Cette année-là, en début de semaine, sans cahiers ni cartables, les cheveux longs et sales, trois bohémiens sont arrivés à l'école. Personne n'avait voulu se mettre à côté d'eux. N'ayant pas de voisin puisque je dissipais tout le monde, j'en avais récupéré un. Les deux autres étaient restés ensemble dans mon dos, près du poêle. Le maître aurait aimé que les grands leur fassent une place, mais ils ne voulaient pas attraper de maladies. Les gosses du cirque connaissaient par cœur tous les animaux du chocolat Poulain. Les tablettes renfermaient une photo surprise d'un animal qu'il fallait coller sur une carte dans un livre. En dehors des ouvrages scolaires je ne possédais que ce livre. Chocolat, mon copain, me l'avait donné en échange d'un lance-pierres taillé dans une vieille chambre à air de bicyclette. Il n'avait jamais vu de fronde si grosse. Il était tout noir. Le premier jour, on refusait de croire que c'était réellement sa couleur. Le maître nous a donné un cours sur les étrangers parce qu’il ne passait pas beaucoup de monde par ici. Les gens qui s'y installaient étaient encore plus rares. Toute la population de ce trou était pâle, ou violette, alors un Noir!
Les trois gosses ne sont restés qu'une semaine. Le dimanche, la place de l'église à la sortie de la messe était nette. Ils avaient enfoncé les piquets du chapiteau dans le goudron. En échange d'un lapin prêt à cuire, il m'ont donné des bons de réduction pour le spectacle. D'autres leur avaient apporté du bois de chauffage qu'ils avaient entassé sous la roulotte, là où leur chien dormait et aboyait à notre approche. D'autres encore avaient échangé des légumes, des œufs, du lait.
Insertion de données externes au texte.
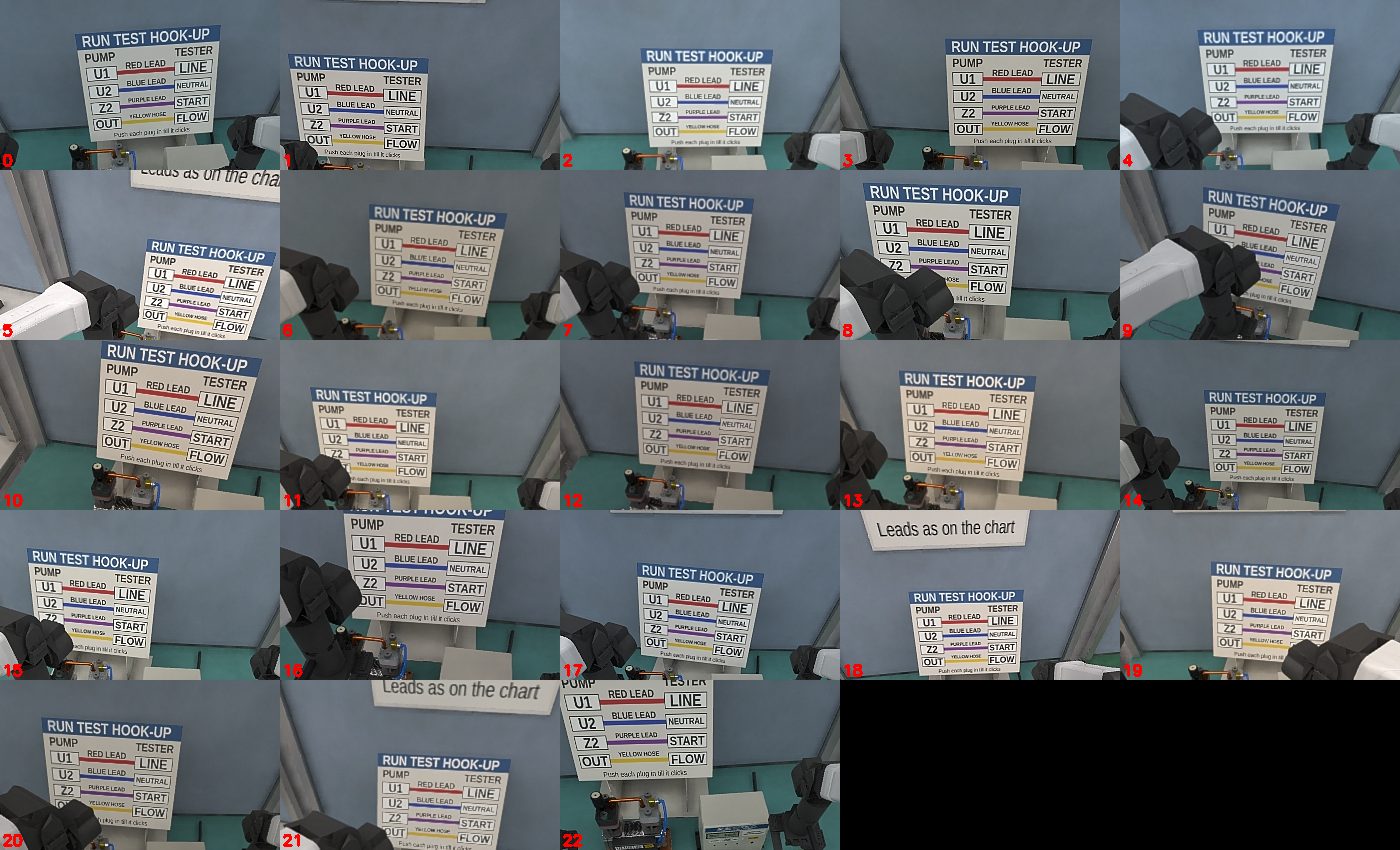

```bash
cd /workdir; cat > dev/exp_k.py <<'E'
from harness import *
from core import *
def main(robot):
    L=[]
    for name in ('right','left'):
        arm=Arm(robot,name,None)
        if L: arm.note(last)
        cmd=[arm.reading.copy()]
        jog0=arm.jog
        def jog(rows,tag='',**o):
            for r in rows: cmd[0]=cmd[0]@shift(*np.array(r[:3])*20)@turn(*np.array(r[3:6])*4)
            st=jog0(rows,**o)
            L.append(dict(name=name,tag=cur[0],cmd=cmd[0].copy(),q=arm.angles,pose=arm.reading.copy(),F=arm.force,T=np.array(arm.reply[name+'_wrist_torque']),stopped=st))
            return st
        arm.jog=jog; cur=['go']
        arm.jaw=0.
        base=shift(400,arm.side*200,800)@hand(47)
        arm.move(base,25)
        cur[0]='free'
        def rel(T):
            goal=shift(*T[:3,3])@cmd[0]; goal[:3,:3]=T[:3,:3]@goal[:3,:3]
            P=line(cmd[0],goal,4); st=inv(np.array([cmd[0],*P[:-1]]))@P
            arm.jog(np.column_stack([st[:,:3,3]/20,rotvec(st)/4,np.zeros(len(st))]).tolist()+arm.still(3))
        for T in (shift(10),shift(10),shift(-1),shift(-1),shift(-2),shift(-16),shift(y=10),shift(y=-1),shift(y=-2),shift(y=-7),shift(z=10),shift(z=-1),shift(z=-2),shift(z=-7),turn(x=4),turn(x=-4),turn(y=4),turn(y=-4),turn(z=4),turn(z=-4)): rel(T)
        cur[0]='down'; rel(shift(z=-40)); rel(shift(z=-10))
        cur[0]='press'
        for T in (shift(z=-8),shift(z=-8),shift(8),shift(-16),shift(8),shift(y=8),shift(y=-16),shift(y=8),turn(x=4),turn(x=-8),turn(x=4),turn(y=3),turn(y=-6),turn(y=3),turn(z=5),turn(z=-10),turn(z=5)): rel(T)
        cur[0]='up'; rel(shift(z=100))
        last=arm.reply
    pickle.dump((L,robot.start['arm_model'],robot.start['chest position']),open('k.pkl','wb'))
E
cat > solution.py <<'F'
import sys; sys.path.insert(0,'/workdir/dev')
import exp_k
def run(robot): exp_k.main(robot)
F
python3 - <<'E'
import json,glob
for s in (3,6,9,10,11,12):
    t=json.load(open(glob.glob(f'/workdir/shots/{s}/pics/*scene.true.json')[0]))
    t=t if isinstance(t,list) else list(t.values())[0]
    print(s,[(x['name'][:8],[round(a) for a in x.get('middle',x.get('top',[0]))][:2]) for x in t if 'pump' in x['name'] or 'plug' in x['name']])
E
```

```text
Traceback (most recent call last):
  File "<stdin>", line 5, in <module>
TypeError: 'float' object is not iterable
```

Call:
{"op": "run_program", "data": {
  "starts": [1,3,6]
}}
Mon voisin de classe causait peu, il avait un accent de Marseille très prononcé et il donnait un numéro d'écuyer. La représentation a eu lieu le vendredi. Depuis le début de la semaine, le village était divisé entre pro et anti-cirque. L'épicière prétendait que c'était un scandale d'avoir laissé les gitans, comme elle les appelait, esquinter le goudron tout neuf avec leurs piquets. Elle se méfiait de ces gens-là qui volent les enfants pour les vendre dans des cirques qui partent à l'étranger. Elle me prévenait que, s'il arrivait malheur, elle tenait la Mère pour responsable de mon destin. Je rêvais de me faire enlever. Je désirais devenir clown ou trapéziste. Le spectacle a eu lieu sans incident. Je m'étais tellement bien débrouillé, que j'ai eu droit à plusieurs coupons de réduction. Même si le Père n'avait pas voulu y aller, il ne pouvait prétendre nous en empêcher. Cet argent, je l'avais gagné. J'ai échangé ma poignée de coupons contre trois places gratuites.
Le lundi, l'école sans mon copain m'a semblé encore plus triste. J'imaginais des endroits fantastiques où la troupe s'était arrêtée.